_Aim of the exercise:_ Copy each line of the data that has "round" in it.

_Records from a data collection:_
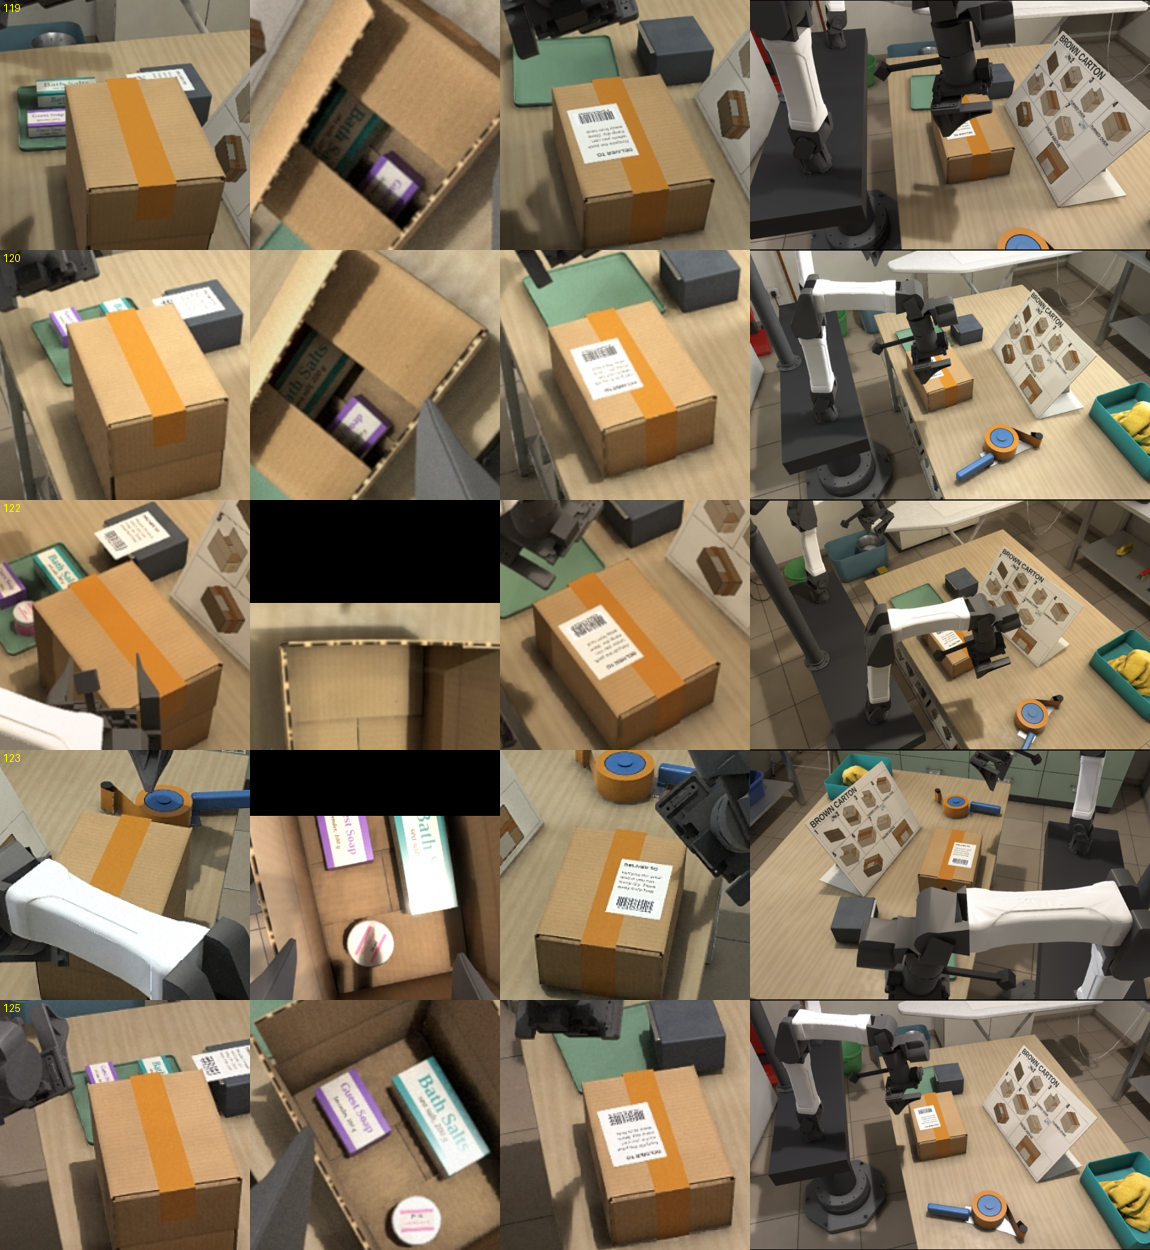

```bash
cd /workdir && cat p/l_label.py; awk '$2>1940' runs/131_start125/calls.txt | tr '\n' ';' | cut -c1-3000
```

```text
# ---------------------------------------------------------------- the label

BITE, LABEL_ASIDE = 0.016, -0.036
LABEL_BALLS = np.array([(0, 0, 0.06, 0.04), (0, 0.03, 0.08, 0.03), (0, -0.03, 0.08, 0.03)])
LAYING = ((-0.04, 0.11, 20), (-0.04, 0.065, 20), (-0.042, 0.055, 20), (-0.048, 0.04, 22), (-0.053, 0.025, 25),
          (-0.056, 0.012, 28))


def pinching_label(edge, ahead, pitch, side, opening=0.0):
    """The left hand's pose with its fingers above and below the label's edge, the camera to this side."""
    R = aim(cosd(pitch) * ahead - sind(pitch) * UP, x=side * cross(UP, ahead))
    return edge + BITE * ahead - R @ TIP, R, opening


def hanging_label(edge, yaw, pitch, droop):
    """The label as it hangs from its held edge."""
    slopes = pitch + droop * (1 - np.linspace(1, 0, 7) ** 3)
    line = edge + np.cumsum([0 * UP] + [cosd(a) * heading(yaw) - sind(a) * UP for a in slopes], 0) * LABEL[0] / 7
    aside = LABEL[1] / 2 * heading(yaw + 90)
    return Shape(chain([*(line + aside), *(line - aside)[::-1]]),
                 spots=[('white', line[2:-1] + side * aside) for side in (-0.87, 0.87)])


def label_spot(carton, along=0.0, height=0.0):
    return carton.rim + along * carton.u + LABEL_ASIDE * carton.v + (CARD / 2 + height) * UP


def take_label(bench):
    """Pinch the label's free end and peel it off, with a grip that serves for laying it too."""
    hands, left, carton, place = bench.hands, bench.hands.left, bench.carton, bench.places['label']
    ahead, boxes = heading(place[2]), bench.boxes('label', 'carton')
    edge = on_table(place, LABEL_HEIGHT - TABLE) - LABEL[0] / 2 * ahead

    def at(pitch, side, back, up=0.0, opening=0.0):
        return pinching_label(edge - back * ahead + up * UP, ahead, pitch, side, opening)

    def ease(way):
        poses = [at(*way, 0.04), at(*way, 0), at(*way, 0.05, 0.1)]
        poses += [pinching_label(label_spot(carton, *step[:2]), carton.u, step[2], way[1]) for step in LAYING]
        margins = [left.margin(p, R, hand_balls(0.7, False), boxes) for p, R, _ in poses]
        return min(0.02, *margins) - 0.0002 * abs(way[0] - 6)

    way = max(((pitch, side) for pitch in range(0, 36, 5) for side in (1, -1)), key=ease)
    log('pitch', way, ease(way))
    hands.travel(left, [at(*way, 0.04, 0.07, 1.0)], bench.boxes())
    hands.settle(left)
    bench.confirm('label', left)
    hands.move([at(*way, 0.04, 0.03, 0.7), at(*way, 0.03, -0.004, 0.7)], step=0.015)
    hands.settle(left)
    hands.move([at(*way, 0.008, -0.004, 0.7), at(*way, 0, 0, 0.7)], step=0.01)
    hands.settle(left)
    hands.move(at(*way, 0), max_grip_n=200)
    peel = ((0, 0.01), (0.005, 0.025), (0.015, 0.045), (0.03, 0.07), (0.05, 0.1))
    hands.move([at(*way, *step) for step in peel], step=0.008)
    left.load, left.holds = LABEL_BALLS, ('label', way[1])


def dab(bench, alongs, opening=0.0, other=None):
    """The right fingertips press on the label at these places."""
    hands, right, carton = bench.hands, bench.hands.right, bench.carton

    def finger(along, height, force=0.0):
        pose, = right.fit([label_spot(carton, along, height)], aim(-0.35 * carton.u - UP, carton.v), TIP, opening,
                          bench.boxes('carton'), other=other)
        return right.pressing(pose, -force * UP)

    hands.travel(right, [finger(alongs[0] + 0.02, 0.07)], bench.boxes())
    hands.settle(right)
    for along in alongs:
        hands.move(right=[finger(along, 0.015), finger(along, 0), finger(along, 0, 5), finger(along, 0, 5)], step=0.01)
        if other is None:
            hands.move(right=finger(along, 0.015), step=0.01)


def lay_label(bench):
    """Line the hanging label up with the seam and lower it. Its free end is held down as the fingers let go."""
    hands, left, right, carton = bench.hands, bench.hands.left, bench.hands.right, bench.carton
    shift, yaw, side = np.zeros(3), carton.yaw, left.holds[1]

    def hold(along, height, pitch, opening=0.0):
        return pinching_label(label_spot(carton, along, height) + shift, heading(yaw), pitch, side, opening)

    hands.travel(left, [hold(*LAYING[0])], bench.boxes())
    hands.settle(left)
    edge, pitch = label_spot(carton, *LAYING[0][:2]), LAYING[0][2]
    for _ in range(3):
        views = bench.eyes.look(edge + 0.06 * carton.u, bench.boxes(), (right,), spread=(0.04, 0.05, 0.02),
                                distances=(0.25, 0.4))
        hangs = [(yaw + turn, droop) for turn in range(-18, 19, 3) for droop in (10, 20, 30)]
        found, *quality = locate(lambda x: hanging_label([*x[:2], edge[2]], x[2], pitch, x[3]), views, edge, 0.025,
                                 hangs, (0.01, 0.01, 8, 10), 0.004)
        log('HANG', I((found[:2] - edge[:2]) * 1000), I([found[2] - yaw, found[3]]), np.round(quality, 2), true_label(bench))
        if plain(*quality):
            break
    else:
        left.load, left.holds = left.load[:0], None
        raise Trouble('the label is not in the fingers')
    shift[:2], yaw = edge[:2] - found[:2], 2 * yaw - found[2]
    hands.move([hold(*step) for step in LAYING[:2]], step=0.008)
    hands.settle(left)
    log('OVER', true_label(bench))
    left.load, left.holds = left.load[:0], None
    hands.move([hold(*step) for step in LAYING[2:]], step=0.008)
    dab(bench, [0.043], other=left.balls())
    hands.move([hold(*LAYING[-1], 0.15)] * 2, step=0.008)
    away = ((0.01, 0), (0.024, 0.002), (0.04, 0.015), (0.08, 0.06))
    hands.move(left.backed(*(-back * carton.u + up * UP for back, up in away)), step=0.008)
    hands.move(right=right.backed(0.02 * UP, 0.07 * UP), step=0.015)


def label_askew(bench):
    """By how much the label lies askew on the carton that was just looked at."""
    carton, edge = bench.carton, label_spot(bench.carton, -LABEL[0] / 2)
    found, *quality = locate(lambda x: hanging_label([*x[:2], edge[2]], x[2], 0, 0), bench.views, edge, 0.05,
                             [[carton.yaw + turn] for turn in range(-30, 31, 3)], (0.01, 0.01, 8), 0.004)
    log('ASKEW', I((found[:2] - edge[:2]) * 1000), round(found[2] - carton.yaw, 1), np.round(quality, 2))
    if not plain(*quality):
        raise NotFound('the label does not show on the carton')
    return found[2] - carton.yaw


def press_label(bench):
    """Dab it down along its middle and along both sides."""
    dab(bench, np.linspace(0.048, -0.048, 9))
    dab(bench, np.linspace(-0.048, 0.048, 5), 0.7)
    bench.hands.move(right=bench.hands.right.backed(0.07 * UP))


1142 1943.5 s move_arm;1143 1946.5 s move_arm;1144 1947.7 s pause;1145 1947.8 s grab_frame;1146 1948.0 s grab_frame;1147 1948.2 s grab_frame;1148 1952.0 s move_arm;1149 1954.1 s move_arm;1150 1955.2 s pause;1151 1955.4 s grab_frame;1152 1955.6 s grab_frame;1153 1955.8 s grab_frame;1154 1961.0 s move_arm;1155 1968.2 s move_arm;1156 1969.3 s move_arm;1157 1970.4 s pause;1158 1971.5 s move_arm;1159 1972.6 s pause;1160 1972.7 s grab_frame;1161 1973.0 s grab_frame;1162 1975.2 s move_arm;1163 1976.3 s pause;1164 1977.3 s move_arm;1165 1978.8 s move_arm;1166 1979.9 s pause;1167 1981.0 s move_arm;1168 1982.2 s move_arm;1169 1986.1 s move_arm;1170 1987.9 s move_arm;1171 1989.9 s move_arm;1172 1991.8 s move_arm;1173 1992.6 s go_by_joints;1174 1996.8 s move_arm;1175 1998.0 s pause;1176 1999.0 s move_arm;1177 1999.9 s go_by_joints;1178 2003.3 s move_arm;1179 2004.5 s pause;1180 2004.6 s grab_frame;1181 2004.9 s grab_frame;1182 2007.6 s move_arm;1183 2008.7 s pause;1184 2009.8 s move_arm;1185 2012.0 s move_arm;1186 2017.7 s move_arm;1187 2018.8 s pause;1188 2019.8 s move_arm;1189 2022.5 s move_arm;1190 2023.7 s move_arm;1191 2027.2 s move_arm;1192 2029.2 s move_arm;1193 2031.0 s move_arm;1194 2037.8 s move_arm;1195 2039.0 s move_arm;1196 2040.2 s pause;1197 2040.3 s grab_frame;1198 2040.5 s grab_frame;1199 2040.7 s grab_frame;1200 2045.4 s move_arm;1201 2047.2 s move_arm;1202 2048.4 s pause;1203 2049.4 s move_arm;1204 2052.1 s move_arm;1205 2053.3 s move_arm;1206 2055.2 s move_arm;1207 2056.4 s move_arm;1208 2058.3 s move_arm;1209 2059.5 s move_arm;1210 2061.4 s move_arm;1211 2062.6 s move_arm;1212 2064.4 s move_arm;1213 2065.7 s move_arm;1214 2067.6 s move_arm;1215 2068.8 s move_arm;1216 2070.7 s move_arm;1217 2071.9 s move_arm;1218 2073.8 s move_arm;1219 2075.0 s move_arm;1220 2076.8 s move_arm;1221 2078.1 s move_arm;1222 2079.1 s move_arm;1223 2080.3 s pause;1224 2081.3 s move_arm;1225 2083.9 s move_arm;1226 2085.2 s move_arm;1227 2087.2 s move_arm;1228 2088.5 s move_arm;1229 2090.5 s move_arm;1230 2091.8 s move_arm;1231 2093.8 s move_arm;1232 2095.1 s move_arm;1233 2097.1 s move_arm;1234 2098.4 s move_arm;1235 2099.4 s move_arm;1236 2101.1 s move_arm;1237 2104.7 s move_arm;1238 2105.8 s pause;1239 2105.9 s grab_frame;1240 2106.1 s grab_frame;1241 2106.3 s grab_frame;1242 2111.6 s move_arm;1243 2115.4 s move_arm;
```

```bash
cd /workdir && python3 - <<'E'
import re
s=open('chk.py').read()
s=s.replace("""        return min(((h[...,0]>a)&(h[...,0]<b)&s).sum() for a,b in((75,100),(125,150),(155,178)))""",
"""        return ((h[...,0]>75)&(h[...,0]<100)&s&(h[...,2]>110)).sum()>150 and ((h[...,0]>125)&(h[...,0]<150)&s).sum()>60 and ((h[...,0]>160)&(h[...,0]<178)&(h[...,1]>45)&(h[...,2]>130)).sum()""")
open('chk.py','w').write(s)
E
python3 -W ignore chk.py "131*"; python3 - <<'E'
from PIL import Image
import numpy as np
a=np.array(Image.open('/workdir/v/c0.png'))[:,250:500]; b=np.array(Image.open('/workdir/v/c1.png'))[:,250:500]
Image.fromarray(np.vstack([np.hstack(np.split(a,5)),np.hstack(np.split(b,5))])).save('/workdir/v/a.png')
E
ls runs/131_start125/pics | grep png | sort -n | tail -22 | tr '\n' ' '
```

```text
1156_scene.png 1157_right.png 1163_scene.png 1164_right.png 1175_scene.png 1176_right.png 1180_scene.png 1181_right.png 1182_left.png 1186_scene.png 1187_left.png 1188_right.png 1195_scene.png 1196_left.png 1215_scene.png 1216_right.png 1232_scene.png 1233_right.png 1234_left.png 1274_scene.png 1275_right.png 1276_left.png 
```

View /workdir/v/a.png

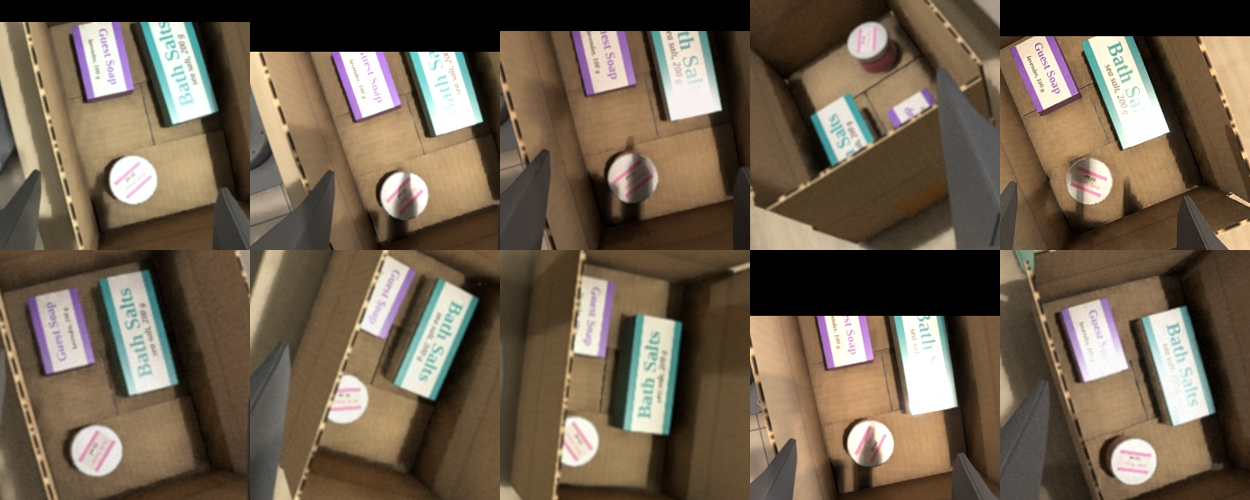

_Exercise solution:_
        log('HANG', I((found[:2] - edge[:2]) * 1000), I([found[2] - yaw, found[3]]), np.round(quality, 2), true_label(bench))
    log('ASKEW', I((found[:2] - edge[:2]) * 1000), round(found[2] - carton.yaw, 1), np.round(quality, 2))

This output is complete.